Still, pension funds' insatiable appetite for alternative investments, especially illiquid private equity and real estate, continues unabated despite the latest debacle which clearly demonstrates that in a systemic crisis these illiquid asset classes do not offer the downside protection that pension consultants touted for so long.

When you see pension funds increasing their allocation to illiquid asset classes, you should stop and ask yourself why. They will all claim it is because private asset classes offer better risk-adjusted returns, but if you adjust for stale pricing and valuation issues, you'll quickly discover that the true volatility of these assets is grossly understated.

Now, let me delve into my topic on rogue traders in public pension funds. As we saw yesterday, more and more pension funds are bringing their assets in-house.

But as they move assets internally, you have to ask whether they have the right operational and investment risk management framework in place to prevent significant losses.

What does this have to do with rogue traders at public pension funds? We have all read or heard about famous rogue traders who brought down banks or hedge funds, but what about rogue traders who can bring down a public pension fund?
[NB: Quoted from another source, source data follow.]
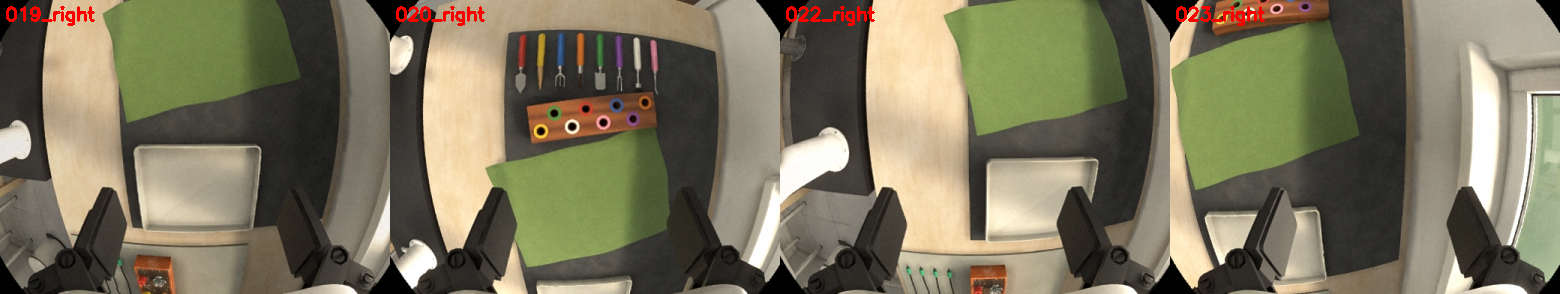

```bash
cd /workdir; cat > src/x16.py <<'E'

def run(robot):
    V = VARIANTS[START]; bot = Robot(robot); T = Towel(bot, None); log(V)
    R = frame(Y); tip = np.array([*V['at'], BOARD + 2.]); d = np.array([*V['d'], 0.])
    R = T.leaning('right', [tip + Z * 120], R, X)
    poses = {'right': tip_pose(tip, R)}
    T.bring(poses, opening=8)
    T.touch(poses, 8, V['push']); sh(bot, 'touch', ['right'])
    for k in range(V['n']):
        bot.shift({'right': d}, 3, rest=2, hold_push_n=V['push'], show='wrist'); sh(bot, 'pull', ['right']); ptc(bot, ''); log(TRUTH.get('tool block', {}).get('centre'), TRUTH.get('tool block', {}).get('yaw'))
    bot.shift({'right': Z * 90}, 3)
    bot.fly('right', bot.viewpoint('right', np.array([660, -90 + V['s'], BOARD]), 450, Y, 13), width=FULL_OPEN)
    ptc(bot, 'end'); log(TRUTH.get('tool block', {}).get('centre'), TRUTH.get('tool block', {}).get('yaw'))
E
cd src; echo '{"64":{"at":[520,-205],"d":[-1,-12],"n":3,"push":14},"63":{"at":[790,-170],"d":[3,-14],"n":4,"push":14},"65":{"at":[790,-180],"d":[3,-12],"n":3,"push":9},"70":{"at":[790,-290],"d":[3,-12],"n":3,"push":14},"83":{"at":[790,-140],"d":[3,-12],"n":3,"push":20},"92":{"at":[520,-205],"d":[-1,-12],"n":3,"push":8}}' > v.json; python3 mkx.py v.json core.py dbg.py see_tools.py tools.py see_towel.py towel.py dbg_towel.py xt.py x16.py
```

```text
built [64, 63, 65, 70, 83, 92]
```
You think it can't happen? Well, if you only knew how a few individuals in some of our largest public pension funds have amassed enormous power, trading complex derivatives that are illiquid and hard to price or investing in illiquid asset classes like private equity and real estate.

Prior to 2008, these individuals were "superstars" and rewarded with huge bonuses for taking undue risks. Then the credit crisis hit and all of a sudden the floor fell out of their sophisticated models that were suppose to arbitrage away all risks.

As their positions went against them, they started borrowing more and more believing that they had the deep pockets of a public pension fund to withstand any shock. For years this strategy worked but not this year.

I mention this because I hear horror stories coming out of one large Canadian pension fund where several internal absolute return managers are each losing between $200 million to $400 million this year. Not surprisingly, the long-only guys are getting creamed too. I can just imagine what is going on in other large Canadian pension funds which undertake complex internal strategies.

Of course, the lack of transparency and the air of secrecy at these mega funds prevents the public from ever finding out about internal blowups, but I can assure you senior management and their board of directors all know what is going on. The problem is that they did not prevent these blowups and are doing too little too late to properly deal with them.

You may rightly ask how were these individuals allowed to amass so much power that their investment activities went largely unsupervised?

I wish I had an easy answer to this question but seeing what I saw with my own eyes, I can tell you that lack of oversight, lack of transparency, weak risk management, sheer arrogance and gross incompetence allowed enough individuals to get away with murder for far too long.

You might think rogue traders are criminals who bring down banks or hedge funds but the lack of oversight in our public pension funds has allowed far too many "internal rogue traders" to blossom in the last few years.

Clearly the time has come to take pension fund governance seriously. If we don't, it's only a matter of time before the next Nick Leeson, the next Jerome Kerviel or the next Brian Hunter bring down a public pension fund.